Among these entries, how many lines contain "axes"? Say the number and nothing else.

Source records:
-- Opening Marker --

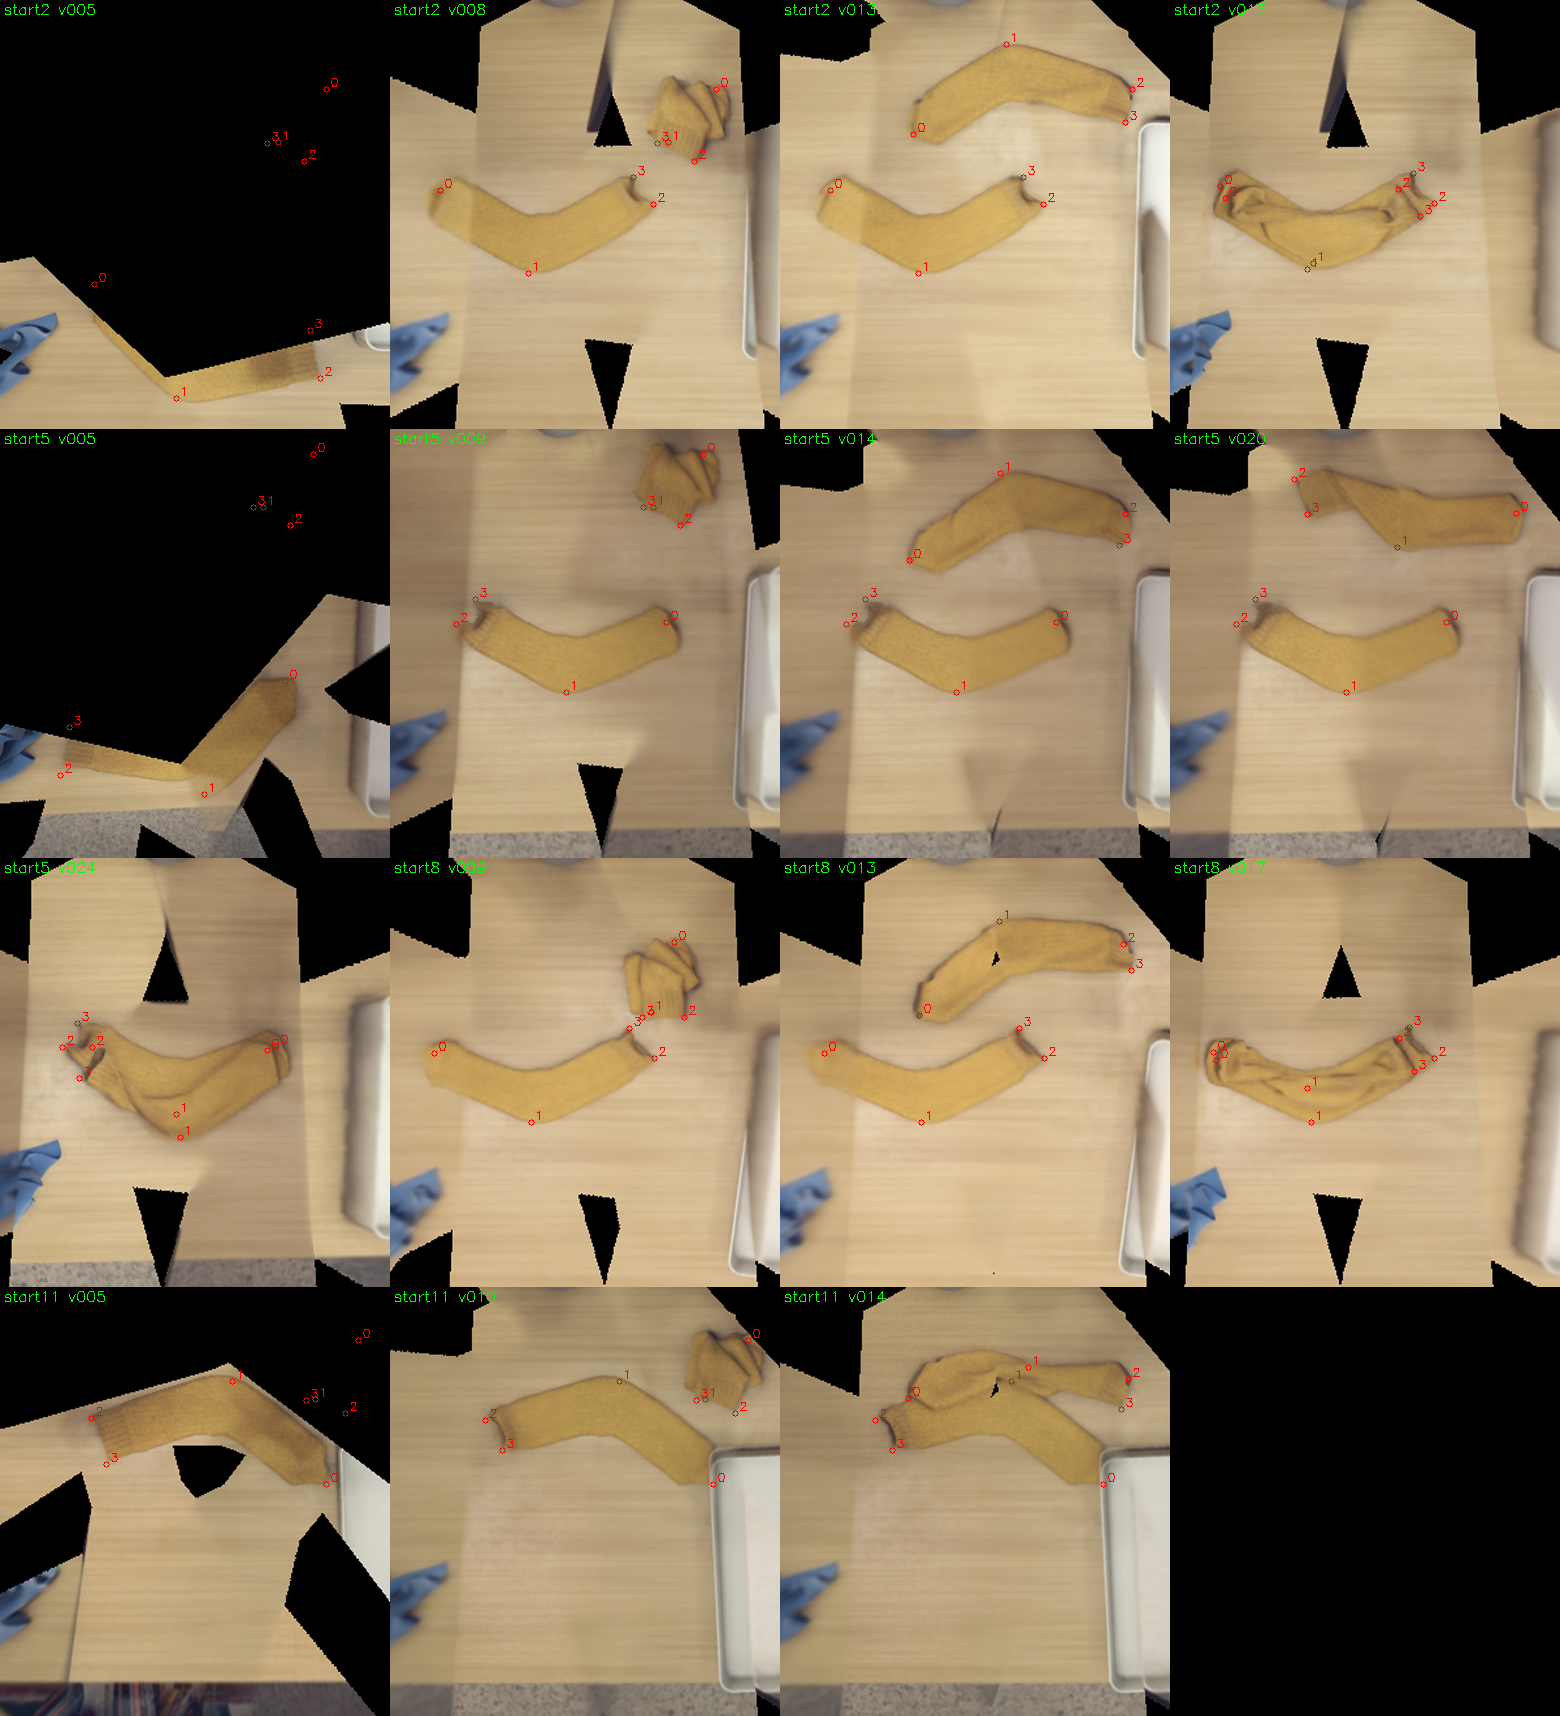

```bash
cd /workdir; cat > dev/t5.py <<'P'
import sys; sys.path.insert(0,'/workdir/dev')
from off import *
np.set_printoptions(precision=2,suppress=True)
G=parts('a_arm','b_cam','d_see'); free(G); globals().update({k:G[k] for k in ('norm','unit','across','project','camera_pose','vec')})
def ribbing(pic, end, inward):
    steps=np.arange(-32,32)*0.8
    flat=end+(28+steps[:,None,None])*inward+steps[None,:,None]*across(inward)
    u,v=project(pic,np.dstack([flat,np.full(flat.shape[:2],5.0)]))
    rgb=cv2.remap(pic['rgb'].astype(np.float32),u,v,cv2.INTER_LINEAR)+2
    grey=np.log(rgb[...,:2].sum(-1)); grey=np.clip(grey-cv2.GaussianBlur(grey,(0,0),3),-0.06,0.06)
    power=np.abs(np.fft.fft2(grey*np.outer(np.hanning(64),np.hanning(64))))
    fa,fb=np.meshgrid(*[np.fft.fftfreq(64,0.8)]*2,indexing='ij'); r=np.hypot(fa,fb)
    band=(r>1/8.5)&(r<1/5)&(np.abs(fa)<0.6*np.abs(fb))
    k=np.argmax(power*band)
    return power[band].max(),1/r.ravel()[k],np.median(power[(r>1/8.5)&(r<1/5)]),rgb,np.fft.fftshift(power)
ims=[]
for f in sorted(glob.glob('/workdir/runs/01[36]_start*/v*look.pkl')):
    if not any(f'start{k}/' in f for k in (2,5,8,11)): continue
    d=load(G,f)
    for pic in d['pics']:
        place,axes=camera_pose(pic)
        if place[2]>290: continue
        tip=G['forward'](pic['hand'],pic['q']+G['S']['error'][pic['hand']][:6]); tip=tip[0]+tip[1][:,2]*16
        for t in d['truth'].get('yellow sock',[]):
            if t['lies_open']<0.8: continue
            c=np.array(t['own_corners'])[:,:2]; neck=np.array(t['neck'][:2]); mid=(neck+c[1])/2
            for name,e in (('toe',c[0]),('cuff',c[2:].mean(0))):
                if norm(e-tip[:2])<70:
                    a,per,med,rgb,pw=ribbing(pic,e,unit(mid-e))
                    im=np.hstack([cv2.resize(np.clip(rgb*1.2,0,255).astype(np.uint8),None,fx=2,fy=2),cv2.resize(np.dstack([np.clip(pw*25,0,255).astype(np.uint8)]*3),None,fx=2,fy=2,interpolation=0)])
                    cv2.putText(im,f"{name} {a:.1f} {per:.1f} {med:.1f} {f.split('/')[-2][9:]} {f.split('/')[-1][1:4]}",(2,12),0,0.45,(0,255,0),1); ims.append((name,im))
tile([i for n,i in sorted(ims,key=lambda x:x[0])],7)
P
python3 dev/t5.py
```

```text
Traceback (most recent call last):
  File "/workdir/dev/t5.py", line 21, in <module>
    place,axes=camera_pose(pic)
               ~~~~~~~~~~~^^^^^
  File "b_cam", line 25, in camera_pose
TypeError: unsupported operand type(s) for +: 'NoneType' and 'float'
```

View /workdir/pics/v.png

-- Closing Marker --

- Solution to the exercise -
2